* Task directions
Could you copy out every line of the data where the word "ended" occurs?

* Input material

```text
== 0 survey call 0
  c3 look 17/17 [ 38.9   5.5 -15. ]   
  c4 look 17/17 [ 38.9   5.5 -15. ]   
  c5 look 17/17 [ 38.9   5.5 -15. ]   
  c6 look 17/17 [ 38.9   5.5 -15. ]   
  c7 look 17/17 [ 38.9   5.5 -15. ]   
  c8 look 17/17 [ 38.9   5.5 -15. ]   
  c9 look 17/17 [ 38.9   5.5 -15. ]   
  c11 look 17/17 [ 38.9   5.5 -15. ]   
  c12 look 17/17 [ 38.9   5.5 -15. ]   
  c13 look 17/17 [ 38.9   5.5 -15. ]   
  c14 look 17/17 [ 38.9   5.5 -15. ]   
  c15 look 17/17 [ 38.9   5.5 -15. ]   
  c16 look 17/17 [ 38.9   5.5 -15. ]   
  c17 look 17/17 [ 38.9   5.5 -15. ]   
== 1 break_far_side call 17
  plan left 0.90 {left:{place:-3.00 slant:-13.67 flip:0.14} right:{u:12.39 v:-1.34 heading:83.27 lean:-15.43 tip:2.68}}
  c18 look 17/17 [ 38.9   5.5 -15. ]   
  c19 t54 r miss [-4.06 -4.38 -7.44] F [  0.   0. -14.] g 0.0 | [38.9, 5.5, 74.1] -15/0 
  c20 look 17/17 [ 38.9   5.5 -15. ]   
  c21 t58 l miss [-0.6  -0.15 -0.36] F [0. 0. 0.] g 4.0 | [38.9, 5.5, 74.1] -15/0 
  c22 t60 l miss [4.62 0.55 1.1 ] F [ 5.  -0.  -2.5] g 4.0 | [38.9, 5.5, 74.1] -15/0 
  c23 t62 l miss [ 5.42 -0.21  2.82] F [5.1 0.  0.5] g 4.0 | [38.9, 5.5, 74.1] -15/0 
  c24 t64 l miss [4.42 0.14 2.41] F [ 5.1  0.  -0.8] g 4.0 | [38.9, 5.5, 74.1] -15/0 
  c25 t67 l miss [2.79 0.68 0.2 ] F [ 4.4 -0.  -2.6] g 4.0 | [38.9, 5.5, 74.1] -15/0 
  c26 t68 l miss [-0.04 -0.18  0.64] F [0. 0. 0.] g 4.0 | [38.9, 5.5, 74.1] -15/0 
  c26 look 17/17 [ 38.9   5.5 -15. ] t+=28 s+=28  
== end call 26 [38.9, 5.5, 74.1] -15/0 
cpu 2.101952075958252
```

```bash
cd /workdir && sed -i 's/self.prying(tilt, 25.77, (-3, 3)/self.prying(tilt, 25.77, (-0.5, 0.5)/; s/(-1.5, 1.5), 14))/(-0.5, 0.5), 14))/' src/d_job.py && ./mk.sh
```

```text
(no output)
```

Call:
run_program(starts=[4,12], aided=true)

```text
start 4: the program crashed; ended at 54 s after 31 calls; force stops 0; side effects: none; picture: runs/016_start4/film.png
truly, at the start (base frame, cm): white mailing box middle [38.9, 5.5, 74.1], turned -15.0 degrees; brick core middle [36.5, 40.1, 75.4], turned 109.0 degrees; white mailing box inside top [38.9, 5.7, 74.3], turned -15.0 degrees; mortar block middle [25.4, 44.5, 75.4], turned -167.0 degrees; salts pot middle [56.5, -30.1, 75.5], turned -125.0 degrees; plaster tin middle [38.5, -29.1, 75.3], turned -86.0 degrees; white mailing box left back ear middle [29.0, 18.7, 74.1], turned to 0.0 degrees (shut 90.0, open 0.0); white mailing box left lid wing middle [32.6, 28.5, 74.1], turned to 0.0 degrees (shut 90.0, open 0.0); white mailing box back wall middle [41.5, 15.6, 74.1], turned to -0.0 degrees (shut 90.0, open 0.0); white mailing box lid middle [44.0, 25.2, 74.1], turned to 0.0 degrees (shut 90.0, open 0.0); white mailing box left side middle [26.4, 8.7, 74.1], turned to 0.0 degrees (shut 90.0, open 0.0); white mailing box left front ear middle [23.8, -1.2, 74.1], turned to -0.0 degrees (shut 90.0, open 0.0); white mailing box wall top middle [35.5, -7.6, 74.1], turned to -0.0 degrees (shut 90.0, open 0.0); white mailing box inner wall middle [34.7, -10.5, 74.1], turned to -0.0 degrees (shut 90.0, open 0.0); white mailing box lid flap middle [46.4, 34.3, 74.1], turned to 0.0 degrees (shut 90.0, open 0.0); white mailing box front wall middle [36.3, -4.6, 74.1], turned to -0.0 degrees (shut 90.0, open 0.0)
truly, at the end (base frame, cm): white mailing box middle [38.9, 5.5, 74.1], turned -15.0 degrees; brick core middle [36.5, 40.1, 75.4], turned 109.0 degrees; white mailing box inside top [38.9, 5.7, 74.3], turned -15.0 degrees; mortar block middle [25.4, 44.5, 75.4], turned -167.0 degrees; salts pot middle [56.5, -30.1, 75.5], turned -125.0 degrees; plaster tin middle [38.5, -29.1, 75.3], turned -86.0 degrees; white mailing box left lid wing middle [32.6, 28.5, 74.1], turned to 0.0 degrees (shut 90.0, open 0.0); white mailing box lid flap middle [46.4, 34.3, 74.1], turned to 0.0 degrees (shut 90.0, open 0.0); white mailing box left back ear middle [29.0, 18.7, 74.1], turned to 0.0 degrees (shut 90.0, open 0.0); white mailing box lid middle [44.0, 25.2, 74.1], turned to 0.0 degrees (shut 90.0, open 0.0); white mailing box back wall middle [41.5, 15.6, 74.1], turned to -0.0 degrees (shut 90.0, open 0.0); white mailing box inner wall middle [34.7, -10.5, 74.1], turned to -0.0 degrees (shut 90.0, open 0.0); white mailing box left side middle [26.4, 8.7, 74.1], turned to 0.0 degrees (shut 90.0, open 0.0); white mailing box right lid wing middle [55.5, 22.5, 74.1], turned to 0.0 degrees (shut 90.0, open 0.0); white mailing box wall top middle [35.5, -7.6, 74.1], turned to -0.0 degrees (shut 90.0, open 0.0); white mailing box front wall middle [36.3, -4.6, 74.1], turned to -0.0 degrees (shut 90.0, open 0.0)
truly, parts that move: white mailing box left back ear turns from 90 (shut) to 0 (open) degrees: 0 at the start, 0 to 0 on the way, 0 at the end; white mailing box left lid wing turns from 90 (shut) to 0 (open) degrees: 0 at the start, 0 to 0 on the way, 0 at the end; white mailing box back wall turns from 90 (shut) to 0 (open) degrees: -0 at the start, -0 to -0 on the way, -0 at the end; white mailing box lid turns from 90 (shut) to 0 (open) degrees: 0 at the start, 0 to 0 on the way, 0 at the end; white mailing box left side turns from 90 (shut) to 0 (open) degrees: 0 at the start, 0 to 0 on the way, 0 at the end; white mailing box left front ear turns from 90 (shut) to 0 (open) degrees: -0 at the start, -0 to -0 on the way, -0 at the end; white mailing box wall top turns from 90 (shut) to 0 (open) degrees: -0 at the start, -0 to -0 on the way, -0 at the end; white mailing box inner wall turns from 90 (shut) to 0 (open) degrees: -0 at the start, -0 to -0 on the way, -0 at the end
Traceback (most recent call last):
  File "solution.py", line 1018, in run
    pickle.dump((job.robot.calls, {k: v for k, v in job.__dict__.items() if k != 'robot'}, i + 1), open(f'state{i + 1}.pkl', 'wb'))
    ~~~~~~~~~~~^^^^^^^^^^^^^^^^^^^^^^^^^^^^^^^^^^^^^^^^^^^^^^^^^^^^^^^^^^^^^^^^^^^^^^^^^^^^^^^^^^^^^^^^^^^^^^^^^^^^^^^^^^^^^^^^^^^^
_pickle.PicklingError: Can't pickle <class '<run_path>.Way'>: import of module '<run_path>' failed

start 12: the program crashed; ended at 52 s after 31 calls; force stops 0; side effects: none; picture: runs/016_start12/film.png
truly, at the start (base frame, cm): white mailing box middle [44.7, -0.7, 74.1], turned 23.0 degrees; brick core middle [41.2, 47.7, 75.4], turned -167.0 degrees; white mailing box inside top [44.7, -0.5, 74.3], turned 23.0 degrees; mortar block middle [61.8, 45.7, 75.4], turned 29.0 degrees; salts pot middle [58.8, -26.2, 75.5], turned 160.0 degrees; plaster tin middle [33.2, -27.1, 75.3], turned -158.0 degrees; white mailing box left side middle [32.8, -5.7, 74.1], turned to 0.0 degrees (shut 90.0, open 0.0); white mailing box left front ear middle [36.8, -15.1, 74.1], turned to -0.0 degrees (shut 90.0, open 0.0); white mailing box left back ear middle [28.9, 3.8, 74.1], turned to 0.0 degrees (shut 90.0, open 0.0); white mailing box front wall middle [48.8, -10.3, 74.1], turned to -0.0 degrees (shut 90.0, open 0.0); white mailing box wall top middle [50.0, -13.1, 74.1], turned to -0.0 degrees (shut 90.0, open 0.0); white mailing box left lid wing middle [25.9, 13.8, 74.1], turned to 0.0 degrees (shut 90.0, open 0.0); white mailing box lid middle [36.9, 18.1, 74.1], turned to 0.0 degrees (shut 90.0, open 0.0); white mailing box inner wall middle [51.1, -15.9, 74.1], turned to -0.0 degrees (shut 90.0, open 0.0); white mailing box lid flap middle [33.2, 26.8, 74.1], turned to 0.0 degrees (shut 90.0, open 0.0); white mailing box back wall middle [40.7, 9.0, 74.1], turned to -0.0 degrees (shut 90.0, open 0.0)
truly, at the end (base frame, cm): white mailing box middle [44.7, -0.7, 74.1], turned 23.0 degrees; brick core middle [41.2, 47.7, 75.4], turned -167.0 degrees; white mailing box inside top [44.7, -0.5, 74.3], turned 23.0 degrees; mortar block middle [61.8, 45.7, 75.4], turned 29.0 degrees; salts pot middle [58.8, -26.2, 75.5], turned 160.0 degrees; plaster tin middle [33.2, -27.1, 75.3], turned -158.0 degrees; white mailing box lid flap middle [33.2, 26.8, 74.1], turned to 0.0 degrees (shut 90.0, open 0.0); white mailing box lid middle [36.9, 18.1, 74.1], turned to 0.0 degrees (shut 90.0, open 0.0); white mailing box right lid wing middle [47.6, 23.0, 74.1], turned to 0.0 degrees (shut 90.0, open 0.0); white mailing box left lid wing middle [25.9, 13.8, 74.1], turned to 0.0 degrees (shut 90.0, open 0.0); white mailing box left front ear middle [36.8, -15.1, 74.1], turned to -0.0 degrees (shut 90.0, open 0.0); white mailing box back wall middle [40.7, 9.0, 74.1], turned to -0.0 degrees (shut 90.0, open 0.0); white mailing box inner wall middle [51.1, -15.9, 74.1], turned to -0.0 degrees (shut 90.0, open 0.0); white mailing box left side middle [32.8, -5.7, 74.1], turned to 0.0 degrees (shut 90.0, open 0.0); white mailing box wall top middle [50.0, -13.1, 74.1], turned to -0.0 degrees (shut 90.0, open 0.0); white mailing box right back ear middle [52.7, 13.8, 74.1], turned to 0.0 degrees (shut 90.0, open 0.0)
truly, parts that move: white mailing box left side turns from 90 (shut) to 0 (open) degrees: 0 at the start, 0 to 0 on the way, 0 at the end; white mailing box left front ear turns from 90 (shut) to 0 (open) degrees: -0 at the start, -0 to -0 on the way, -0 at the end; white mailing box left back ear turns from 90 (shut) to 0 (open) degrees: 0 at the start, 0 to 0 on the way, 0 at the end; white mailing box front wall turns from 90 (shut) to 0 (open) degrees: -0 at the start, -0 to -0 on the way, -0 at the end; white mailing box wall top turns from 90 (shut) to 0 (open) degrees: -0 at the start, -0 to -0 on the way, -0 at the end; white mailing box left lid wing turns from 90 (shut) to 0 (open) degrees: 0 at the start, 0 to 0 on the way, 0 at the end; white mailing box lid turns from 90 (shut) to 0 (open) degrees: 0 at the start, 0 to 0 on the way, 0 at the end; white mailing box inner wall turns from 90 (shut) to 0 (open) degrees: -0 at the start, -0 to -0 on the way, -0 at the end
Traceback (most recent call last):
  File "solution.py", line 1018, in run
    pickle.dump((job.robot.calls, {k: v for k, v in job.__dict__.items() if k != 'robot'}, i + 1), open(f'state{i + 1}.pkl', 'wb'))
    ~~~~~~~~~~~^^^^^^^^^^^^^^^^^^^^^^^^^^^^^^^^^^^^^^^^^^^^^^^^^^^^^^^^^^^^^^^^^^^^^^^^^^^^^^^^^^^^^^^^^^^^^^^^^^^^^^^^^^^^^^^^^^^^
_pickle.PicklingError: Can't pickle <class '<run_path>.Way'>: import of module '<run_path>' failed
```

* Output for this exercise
start 4: the program crashed; ended at 54 s after 31 calls; force stops 0; side effects: none; picture: runs/016_start4/film.png
start 12: the program crashed; ended at 52 s after 31 calls; force stops 0; side effects: none; picture: runs/016_start12/film.png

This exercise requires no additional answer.